The area known as Puma Punku was the highlight for me though. Some of the stone slabs, transported from over 80 kms away, were colossal at over 100 tonnes, and the stone blocks which were left scattered around were so perfectly finished, that they looked as if they could have been made in a mould, or cut using an angle grinder. The quality of them, from over two thousand years ago, is the most unique thing that I have seen so far, and the more I looked at this section, the more mysterious it appeared. You can easily see where Von Danekin gets his spaceman theories from!
Sunday the 14th, and I went on a bit of a shopping frenzy in the area of La Paz known as the Witches Market, whose name comes from some some of the stalls which have large amounts of dead, mummified things on them quite weird. Much as I would have liked to have taken home a freeze dried Llama foetus, I stuck to buying regular gifts for everybody, and for myself, an excellent Alpaca top which at £6.50 was just too stupidly cheap not to buy. When I got back to the hotel, I noticed that the cleaners had thrown away the plastic bag I use to put my wash bag in. I was really upset about that. I know that you shouldn't get attached to a plastic bag, but it was from the Kumar centre in Thailand, and I was expecting it to last longer than the T-shirt that came in it. I must have spent over half a year seeing that bag whilst travelling, and now it's gone. R.I.P. old friend. The El Griego bag from Quito is not quite the same, but we are in the early stages of our relationship, so I just hope it works out!
The bus ride to Copacabana the next day passed through some stunning scenery, and I must say, that Lake Titticaca has one of the most spectacular settings I've ever seen. Life must be harsh for the people that live in this area, but as a tourist, it's beautiful. There was a short ferry ride over which broke up the journey, where the passengers boarded a motor boat, and the bus went over on a separate launch. Don't think I would have wanted to be on the bus launch as the photo's show!

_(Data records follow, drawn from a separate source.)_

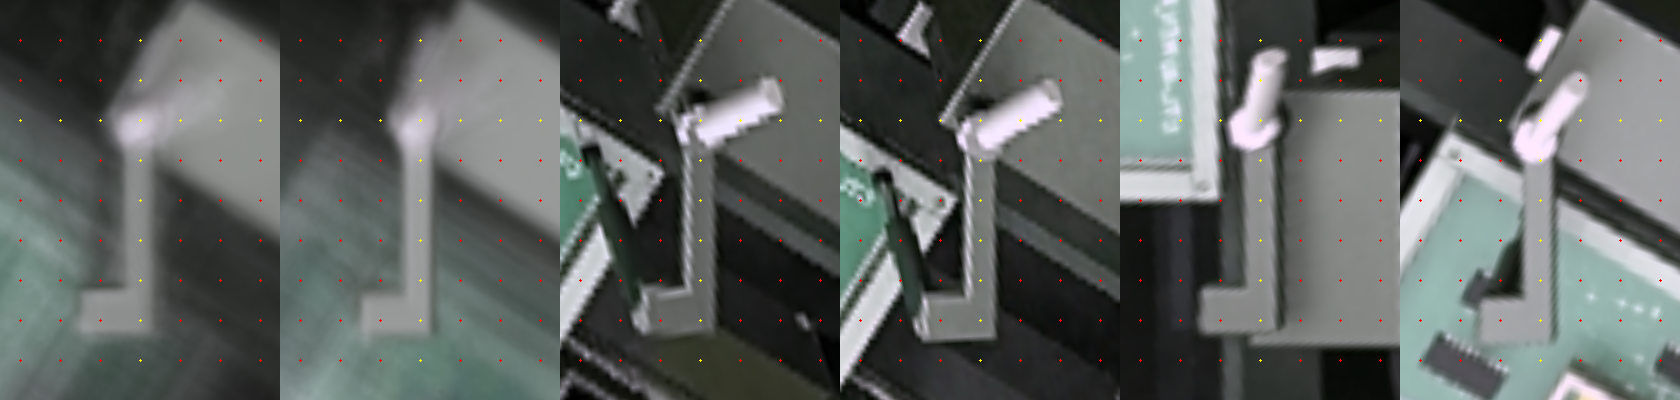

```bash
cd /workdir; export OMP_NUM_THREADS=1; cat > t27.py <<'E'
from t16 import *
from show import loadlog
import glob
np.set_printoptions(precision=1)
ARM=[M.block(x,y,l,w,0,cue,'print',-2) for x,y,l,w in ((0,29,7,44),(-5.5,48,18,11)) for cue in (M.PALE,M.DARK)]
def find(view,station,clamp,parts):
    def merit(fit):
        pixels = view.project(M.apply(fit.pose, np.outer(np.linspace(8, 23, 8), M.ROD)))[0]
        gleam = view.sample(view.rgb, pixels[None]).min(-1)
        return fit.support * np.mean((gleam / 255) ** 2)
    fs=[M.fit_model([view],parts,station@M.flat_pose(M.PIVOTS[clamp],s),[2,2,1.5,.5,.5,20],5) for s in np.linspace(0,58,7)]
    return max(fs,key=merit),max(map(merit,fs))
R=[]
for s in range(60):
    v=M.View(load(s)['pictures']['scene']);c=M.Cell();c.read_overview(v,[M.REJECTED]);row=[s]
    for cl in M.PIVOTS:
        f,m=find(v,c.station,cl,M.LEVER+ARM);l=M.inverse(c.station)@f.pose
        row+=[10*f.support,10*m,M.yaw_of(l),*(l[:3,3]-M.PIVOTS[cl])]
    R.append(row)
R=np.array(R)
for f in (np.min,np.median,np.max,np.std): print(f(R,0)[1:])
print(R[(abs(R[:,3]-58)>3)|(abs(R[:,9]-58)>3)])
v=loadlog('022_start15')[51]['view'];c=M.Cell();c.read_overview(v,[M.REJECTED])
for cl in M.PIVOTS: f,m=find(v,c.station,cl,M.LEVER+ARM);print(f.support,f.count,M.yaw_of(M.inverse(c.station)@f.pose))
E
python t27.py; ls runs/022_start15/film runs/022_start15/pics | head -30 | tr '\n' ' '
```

On Tuesday, I got up early and had breakfast before catching a ferry over to the Isla del Sol. I sat up on the topdeck, where I was quite glad of my newly purchased, if slightly hippy looking, alpaca top, as it was a bit chilly at that time. The views on the way over were spectacular, and although some people were calling it ‘hardcore', I prefered the 2001 phrase of ‘sweet as', or even the 1998 ‘mega'. We were dropped off at the north end of the island, with the intention of walking to the southern port. Everybody milled about aimlessly on the beach waiting for someone to head off first, so i thought it might as well be me, and as i walked to the gold museum, I looked behind, and sure enough, people had started to follow… Bahhh!!
Anyway, got on the ferry, off it again 2 hours later in Copacabana, and walked into a restaurant where I ordered the biggest pizza the world had to offer, and a litre of coke. Well deserved, i thought!
Had a bit of a lay in the next day, and after breakfast, bought some more souvenirs, and swapped a book. The bus for Puno, Peru left at one thirty, and the border crossing was one of the smoothest I've been through. On the Peruvian side, typically, a delay kicked in when the bus suffered a puncture. Many of the tourists on board had clearly never witnessed anything so exotic as a flat tyre before, so they took as many photos as they could, which I'm sure made the labouring driver the happiest man alive. Twenty minutes saw us on our way again, and we soon arrived in Puno, where I booked into a hotel for a couple of nights, and booked two trips. (this travelogue continues onto Peru for the second time)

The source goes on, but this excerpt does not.